Denante che è un pezzo d’uomo, buontempone e un po’ viveur, arriva con Alfred alla Bastide-Neuve: appena scorge il cadavere, lo abbraccia gridando: “Povero Auphan, mio grande amico! Chi ha potuto farti questo? Ah, se lo sapessi, passerebbe per le mie mani!”. Denante rimane alla Bastide-Neuve fino alla mezzanotte e il suo comportamento desta qualche sospetto.

Il signor Beauchamp, commissario di polizia di Gordes, ha inviato sul posto due gendarmi i quali riscontrano che l’assassino ha sparato facendo passare la canna del fucile attraverso uno dei larghi fori dello sconnesso portone della fattoria.

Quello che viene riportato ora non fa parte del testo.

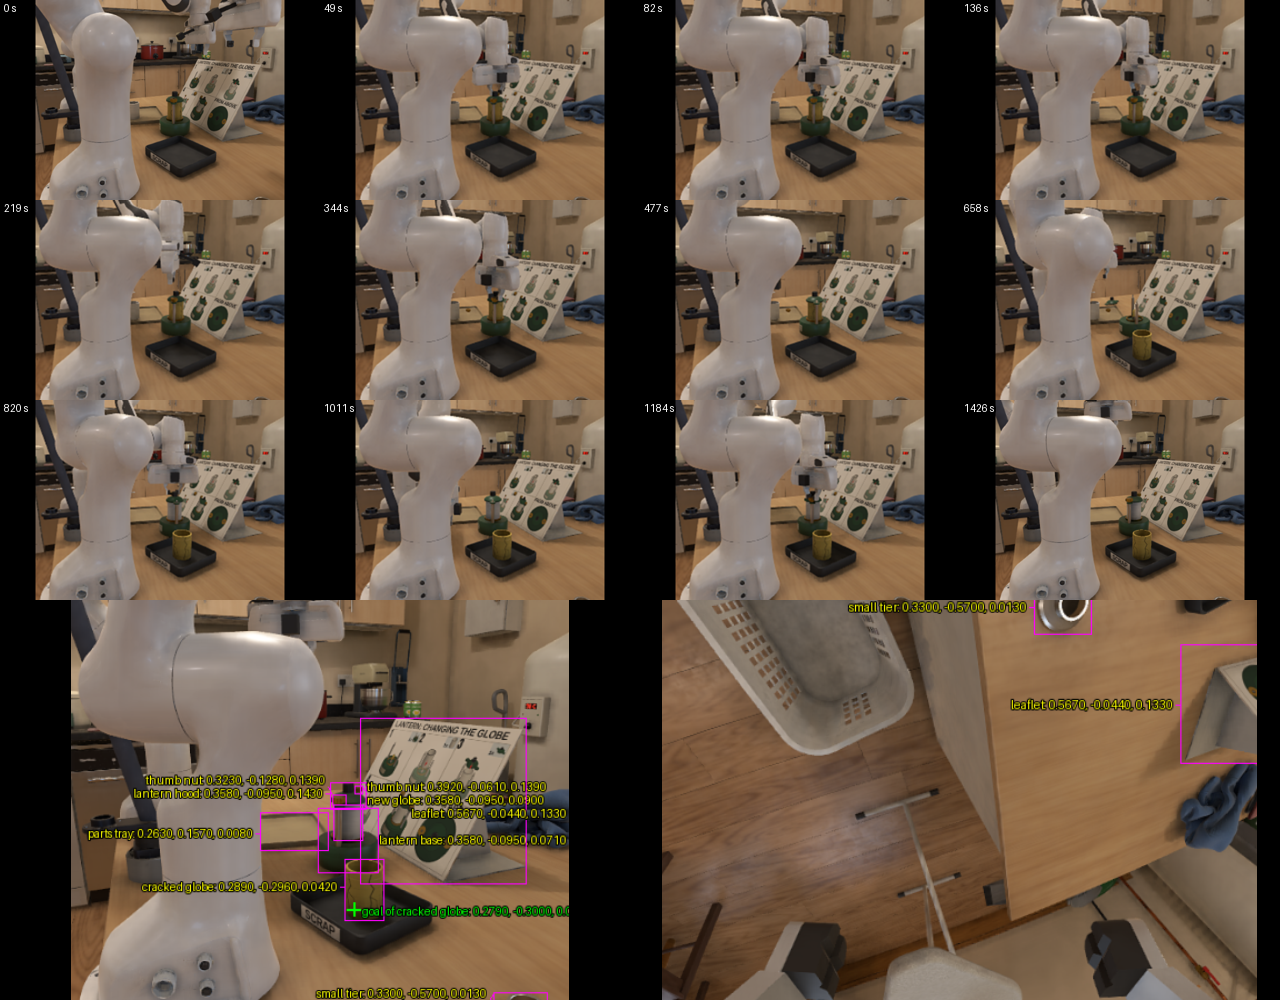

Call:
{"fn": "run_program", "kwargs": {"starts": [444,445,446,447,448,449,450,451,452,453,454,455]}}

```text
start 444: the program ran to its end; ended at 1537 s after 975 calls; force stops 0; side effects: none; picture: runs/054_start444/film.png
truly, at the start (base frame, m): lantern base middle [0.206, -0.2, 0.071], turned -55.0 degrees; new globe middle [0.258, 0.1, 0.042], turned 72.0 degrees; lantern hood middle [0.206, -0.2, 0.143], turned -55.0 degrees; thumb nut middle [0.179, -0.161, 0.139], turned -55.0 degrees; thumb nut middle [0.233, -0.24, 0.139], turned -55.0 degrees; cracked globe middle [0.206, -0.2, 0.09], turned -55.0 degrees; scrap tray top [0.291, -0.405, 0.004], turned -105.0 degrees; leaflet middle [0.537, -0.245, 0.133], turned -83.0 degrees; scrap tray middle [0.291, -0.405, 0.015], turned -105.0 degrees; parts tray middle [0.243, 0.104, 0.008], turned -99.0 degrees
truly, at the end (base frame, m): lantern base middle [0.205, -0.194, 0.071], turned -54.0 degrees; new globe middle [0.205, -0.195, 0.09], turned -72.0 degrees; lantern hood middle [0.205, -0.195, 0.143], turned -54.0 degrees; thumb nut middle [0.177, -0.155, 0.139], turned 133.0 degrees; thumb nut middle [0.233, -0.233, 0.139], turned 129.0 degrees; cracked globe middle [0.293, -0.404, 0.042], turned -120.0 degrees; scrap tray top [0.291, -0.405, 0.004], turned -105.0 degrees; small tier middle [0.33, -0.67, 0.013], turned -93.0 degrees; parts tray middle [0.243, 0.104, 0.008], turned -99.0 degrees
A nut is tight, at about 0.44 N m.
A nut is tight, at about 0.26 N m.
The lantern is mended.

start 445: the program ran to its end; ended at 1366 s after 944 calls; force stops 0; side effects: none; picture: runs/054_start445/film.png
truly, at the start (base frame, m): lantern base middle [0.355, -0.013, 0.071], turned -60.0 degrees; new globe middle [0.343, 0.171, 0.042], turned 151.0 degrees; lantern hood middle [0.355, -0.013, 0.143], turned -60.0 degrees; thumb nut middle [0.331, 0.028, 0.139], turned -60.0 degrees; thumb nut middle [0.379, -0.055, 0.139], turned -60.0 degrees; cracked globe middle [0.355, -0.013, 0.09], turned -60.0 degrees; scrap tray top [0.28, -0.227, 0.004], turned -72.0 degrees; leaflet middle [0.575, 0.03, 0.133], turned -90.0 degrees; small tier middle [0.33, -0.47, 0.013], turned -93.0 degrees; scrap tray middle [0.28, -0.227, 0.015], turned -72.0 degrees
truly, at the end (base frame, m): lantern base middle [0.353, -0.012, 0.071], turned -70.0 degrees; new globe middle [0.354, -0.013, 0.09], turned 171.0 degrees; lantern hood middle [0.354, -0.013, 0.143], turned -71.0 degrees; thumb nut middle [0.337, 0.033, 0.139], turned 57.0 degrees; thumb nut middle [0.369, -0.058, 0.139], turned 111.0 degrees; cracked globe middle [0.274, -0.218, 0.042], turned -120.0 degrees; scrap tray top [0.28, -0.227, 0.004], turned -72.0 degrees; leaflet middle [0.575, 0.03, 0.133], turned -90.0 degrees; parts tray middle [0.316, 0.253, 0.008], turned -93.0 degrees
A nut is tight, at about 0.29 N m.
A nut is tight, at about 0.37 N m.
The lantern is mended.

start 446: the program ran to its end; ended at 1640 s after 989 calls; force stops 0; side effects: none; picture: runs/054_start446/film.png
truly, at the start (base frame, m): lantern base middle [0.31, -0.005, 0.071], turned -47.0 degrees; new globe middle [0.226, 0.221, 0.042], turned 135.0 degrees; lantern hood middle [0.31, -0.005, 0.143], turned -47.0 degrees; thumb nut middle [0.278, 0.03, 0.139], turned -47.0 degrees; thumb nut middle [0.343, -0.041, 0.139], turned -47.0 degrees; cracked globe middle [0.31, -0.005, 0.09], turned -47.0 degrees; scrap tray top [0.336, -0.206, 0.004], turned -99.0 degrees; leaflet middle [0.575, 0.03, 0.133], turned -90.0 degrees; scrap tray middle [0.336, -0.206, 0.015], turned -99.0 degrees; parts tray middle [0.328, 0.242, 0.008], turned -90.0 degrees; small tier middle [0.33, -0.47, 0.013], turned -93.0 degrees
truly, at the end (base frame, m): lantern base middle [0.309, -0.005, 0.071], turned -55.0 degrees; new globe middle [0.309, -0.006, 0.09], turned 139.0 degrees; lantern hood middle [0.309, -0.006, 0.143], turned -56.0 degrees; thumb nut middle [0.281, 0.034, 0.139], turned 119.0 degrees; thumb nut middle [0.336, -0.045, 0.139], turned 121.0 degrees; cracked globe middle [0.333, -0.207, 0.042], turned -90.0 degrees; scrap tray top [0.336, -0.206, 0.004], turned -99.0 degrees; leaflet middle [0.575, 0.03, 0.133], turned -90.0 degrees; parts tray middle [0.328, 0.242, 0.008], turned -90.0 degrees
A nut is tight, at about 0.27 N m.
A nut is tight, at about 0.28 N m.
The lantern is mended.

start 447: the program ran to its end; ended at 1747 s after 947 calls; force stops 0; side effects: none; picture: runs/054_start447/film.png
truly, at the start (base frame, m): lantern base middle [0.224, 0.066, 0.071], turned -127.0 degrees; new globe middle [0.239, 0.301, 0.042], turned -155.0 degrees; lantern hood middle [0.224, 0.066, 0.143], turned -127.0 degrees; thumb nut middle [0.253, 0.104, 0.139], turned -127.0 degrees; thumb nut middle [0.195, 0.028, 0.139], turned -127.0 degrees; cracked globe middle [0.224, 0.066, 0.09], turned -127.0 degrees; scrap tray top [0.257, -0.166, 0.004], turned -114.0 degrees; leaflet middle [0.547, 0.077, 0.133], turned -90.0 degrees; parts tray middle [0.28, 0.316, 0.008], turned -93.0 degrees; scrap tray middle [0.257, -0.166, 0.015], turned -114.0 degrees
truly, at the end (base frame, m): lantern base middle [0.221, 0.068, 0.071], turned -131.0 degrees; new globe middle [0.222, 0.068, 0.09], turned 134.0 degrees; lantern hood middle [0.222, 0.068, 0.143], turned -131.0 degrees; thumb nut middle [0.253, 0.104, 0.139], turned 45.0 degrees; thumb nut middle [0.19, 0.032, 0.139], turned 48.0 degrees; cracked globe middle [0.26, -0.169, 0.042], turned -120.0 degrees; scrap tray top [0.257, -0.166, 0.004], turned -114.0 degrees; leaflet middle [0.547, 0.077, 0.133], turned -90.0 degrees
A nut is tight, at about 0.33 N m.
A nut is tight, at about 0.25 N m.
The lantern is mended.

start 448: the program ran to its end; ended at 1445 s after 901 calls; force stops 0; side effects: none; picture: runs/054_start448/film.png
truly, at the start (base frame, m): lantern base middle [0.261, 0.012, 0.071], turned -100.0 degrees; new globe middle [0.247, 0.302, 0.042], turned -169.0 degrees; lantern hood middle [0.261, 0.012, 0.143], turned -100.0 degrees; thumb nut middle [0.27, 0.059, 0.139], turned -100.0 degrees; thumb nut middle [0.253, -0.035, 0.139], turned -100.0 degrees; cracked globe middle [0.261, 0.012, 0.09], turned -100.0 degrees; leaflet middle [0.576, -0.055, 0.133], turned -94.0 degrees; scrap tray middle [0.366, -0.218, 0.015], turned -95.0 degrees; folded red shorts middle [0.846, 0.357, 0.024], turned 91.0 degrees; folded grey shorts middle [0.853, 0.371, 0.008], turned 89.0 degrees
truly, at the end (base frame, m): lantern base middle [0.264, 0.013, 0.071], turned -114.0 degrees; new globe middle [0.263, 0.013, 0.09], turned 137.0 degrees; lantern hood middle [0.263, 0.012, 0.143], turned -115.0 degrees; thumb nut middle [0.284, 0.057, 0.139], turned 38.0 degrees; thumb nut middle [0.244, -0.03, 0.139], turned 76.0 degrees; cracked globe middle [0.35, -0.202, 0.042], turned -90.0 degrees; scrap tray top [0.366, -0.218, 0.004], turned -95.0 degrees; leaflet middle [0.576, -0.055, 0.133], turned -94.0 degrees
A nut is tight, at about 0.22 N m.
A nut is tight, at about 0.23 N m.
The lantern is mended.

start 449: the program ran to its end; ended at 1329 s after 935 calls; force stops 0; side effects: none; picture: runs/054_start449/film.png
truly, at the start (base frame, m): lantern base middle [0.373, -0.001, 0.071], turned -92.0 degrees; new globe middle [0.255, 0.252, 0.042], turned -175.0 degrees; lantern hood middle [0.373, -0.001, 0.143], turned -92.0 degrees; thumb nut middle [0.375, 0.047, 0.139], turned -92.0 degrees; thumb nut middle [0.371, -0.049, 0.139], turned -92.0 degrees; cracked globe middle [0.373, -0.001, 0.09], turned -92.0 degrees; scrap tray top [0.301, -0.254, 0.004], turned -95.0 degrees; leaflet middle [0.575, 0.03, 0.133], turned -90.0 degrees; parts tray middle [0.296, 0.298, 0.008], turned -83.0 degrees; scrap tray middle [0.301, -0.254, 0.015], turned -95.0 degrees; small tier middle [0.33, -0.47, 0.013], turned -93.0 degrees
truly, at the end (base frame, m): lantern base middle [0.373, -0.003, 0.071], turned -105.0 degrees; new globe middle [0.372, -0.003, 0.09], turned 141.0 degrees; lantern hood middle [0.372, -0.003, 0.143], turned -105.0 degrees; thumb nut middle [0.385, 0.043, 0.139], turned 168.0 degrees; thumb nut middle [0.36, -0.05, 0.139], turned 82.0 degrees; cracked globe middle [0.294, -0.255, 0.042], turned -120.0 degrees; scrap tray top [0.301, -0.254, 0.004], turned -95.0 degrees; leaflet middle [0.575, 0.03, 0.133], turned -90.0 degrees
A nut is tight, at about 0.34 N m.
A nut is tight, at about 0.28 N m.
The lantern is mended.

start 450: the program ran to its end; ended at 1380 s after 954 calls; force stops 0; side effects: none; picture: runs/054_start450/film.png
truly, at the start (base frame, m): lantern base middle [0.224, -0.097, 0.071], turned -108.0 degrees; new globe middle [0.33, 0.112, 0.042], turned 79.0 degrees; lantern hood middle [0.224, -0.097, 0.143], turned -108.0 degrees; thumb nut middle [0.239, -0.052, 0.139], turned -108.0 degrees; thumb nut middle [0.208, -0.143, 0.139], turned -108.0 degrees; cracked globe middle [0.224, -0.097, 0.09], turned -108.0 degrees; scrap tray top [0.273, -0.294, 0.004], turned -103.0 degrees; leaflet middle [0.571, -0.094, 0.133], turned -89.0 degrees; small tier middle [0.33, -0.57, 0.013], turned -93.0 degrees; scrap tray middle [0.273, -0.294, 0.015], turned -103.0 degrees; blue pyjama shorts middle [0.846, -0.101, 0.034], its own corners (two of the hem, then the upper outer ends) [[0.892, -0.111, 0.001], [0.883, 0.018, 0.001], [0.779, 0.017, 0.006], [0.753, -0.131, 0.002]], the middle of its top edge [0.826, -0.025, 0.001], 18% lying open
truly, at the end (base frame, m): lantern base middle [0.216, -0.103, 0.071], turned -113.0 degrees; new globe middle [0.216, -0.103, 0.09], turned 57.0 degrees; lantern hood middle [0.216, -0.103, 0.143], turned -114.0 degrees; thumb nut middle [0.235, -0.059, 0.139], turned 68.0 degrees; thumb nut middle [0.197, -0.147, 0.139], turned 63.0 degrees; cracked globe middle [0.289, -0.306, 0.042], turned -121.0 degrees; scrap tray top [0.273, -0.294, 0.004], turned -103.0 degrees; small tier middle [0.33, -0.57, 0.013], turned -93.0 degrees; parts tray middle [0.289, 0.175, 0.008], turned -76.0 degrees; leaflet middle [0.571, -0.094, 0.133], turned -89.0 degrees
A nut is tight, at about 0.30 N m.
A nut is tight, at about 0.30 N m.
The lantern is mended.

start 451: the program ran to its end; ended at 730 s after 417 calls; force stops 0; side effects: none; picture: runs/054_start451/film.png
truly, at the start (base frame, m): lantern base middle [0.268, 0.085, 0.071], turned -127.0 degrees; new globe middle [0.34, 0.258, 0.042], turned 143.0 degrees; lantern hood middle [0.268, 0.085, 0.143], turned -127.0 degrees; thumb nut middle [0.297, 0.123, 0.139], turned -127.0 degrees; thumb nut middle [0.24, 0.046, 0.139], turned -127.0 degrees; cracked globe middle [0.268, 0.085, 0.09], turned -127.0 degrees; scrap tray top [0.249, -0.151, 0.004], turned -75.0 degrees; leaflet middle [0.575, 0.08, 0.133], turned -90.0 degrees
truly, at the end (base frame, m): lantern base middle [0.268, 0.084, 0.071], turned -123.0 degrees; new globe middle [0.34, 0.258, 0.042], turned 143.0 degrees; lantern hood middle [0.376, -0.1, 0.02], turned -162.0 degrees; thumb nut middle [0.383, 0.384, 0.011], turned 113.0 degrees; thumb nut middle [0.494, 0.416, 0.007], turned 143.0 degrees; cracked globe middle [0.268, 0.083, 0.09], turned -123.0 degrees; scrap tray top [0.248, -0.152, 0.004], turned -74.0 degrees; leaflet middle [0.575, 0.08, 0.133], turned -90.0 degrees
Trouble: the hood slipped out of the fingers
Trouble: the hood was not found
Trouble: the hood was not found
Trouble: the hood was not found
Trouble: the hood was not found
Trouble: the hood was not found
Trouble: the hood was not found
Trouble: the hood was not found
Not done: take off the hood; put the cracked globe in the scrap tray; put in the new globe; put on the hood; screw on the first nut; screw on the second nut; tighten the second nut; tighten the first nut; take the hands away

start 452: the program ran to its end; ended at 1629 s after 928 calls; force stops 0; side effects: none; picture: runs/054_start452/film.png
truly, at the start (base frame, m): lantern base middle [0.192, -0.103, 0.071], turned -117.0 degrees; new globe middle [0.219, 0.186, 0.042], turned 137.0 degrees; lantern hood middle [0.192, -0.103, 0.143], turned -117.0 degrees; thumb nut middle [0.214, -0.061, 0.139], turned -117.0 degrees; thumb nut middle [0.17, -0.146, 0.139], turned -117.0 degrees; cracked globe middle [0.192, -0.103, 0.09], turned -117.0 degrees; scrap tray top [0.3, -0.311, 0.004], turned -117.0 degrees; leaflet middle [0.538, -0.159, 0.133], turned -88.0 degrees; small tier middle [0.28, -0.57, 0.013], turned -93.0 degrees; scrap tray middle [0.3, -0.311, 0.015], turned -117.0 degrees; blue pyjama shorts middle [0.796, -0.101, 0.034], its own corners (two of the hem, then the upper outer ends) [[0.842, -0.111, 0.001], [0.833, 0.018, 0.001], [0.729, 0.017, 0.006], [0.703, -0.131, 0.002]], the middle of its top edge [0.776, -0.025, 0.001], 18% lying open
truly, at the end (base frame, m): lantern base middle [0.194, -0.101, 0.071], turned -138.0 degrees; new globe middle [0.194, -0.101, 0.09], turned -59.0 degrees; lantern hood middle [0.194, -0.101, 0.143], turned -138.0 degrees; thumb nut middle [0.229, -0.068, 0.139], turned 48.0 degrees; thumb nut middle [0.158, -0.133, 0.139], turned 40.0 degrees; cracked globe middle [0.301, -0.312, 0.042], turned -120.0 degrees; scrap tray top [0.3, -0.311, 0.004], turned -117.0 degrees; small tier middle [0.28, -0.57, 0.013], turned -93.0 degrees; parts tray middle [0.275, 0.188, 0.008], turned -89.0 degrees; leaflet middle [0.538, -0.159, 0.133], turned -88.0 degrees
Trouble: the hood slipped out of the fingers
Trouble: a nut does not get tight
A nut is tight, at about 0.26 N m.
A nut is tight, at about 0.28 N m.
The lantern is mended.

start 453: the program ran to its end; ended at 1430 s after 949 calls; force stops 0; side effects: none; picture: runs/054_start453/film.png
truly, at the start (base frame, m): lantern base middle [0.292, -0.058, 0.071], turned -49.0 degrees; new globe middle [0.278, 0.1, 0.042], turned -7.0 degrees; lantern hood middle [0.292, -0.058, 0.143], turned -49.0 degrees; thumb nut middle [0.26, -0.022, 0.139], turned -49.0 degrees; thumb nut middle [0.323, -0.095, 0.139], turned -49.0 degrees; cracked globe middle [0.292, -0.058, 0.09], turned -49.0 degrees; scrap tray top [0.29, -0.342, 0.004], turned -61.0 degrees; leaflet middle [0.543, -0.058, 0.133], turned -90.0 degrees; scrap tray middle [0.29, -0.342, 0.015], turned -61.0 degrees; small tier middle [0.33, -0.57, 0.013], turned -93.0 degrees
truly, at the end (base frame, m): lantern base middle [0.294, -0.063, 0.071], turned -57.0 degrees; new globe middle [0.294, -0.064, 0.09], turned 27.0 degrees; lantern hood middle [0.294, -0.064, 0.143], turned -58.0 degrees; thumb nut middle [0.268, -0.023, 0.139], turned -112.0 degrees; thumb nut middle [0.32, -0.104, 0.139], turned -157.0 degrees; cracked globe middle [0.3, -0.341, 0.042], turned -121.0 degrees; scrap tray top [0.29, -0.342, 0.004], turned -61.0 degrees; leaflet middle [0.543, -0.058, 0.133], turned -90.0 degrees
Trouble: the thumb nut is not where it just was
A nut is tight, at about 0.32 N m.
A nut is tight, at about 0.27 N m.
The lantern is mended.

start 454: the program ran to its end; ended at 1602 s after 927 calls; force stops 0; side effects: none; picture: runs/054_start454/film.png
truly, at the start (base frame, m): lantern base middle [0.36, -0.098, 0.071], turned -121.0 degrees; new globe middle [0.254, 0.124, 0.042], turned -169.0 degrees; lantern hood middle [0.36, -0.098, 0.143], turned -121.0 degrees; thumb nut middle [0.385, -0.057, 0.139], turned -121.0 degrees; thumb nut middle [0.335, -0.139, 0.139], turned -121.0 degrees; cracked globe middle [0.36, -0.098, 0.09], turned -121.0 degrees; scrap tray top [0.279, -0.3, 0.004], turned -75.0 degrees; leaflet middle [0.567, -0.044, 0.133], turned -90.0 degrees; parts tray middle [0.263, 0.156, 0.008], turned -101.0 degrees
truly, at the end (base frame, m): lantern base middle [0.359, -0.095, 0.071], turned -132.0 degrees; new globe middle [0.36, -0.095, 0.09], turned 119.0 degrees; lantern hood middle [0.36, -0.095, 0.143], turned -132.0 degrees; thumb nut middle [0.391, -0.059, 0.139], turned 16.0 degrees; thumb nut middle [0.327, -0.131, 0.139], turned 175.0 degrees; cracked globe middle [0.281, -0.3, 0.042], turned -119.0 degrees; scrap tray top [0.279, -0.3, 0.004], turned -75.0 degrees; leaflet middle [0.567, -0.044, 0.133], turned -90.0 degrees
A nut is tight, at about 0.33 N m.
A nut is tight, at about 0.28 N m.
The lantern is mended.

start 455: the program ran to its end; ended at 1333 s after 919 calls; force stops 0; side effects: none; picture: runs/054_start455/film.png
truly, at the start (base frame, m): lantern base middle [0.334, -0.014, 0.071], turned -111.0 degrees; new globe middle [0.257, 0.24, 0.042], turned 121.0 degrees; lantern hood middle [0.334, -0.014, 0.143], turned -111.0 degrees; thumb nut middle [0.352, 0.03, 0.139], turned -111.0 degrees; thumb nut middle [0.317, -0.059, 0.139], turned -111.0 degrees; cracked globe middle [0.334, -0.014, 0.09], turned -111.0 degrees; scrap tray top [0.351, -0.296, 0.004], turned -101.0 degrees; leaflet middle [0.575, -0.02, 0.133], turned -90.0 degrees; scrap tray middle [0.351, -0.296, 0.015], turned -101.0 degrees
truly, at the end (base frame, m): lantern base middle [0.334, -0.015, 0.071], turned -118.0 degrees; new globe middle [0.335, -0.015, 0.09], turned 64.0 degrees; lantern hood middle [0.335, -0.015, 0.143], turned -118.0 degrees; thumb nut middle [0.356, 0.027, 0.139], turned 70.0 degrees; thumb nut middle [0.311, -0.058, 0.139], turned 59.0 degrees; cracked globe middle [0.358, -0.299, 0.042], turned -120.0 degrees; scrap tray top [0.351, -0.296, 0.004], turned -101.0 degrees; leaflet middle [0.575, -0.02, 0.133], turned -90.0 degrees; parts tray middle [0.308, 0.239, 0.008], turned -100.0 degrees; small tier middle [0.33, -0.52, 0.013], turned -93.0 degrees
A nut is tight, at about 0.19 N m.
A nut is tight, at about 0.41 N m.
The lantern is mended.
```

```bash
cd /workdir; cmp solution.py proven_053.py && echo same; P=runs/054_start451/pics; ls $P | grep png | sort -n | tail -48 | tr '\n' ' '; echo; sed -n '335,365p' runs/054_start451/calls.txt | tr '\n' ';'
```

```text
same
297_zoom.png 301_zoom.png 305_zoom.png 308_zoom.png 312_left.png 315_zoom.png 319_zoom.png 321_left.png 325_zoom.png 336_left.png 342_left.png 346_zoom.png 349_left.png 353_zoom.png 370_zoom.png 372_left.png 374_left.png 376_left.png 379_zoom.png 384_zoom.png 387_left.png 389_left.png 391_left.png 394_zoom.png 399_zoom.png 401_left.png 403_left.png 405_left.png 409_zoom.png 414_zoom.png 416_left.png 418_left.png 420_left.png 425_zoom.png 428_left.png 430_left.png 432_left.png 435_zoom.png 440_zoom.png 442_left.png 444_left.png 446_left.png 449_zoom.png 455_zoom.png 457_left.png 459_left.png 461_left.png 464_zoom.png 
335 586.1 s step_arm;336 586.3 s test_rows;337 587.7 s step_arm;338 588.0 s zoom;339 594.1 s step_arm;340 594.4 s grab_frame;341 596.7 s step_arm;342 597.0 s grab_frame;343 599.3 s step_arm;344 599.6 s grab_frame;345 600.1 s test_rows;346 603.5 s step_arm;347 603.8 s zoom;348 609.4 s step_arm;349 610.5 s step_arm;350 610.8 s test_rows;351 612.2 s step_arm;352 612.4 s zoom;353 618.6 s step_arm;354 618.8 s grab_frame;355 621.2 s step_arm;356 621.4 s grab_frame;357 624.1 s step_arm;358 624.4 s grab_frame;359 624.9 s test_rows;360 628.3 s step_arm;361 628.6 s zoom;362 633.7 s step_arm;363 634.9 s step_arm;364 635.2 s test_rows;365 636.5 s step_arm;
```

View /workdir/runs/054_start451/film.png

Le indagini si svolgono il giorno di Natale, quando arrivano da Apt il procuratore imperiale e il giudice istruttore. Il commissario Beauchamp non ha perso tempo: ha raccolto, oltre a pettegolezzi, precisi riscontri che indicano Denante come amante di Fortunée. Denante è stato controllato per tutta la giornata (tra l’altro ha ordinato la bara per “Adrien”!) e alla sera viene arrestato. Trascorre la notte con due gendarmi, si ferisce in un tentativo di suicidio, poi confessa. Ha ucciso “Adrien” per istigazione di Fortunée: mentre era appostato al portone, lei è uscita per incoraggiarlo con un bacio.

Qualche giorno più tardi, Fortunée viene arrestata: inizialmente nega, poi, nella primavera del 1862, confessa una sua complicità passiva senza ammettere di essere l’istigatrice dell’uccisione del marito.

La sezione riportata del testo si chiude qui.